5.8 Counterparts. This Agreement may be executed in counterparts each of which shall be an original and all of which together shall constitute one and the same instrument.
5
5.9 Ethical Business Practices.
A. Consultant represents that Consultant has not taken any action or omitted to take any action which Consultant believes, in good faith, would cause Consultant to be in violation of any laws, including without limitation the Anti-Kickback Statute, 42 U.S.C. § 1320a-7b; Xxxxx Law, 42 U.S.C. § 1395nn; False Claims Act, 31 U.S.C. §§ 3729–3733; Civil Monetary Penalties Law, 42 U.S.C. § 1320a-7a; or Foreign Corrupt Practices Act, 15 U.S.C. §§ 78dd-1, et seq; and Consultant is not under investigation, or been convicted of, any such violation.
B. Consultant represents that Consultant is not and has never been excluded, debarred, suspended or otherwise determined to be ineligible to participate in any Federal health care program or in any Federal procurement or non procurement program; and Consultant has not been convicted of a criminal offense that falls within the scope of 42 USC Section 1320a-7(a) but which has not yet led to Consultant being excluded, debarred, suspended or otherwise declared ineligible to participate in any Federal health care, procurement or non procurement program.
C. The parties acknowledge and agree that it is their intent to comply at all times with applicable federal and state statutes, laws, rules and regulations, specifically including, but not limited to, the federal Anti-Kickback Statute (42 USC 1320a-7b), the federal “Xxxxx Law” (42 USC 1320nn), the federal False Claims Act (31 USC 3729-3733), and the federal Civil Monetary Penalties Law (42 USC 1320a-7a). In furtherance of the foregoing, the parties acknowledge agree that any remuneration offered or paid hereunder was not offered or paid, and was not solicited or received, directly or indirectly, in whole or in part, to induce a referral or a patient, the order of an item or service, or otherwise for the purpose of generating business which is reimbursable under a federal healthcare program. To the best of the knowledge and belief of the parties, all remuneration paid hereunder is consistent with the fair market value for the items and services provided hereunder, and does not take into account, directly or indirectly, the volume or value of any referrals or other business generated between the parties.

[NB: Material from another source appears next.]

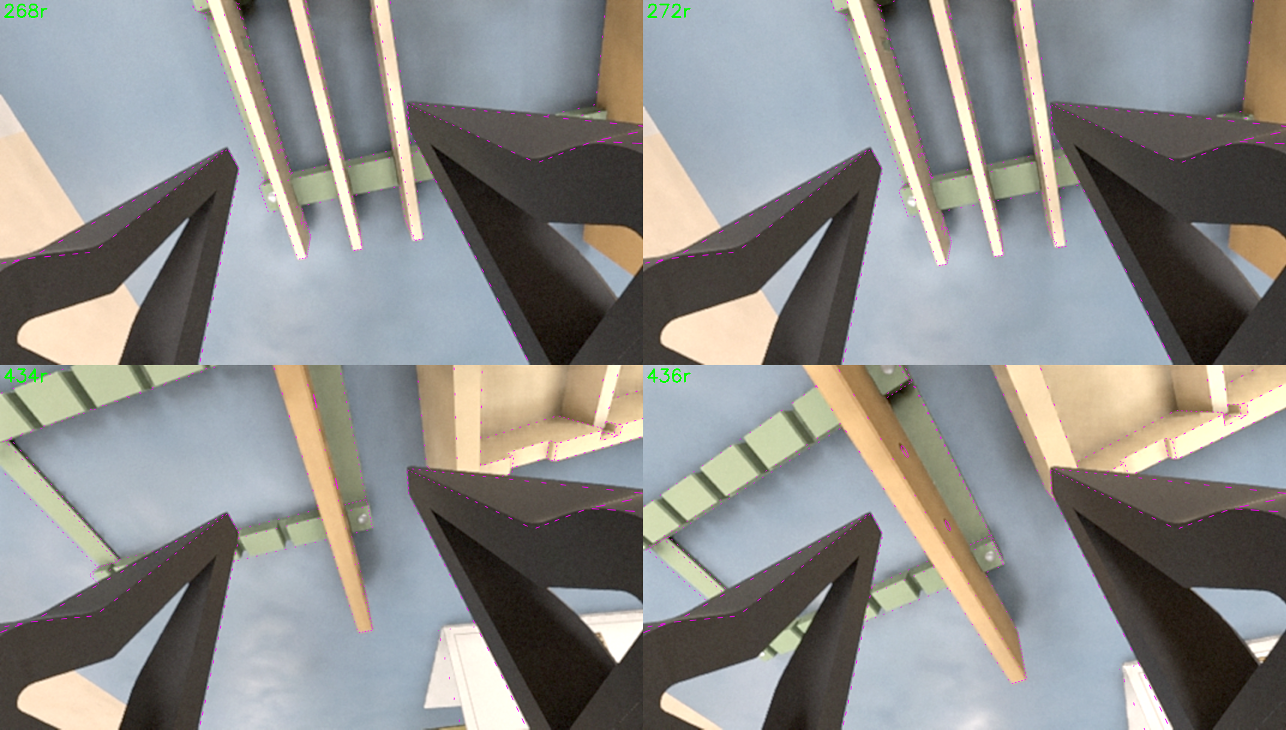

5.10 Force Majeure. Neither party shall be liable for any failure to perform or delay in performing any of their obligations hereunder when such failure or delay is due to circumstances beyond their reasonable control.
SIGNATURE PAGE FOLLOWS
6
By: _/s/ Xxxx Xxxxxxxxx_______________ Xxxx: Xxxx Xxxxxxxxx Xxxxx: CEO
Date: 8/8/2024______________________
|
|
CONSULTANT
_/s/ Xxxxxxx Strohl_______________ WILLIAM XXXXXX
Date: 8/8/2024__________________ |
|
|
|
IN WITNESS WHEREOF, the parties have executed this Agreement as of the day and year first set forth above.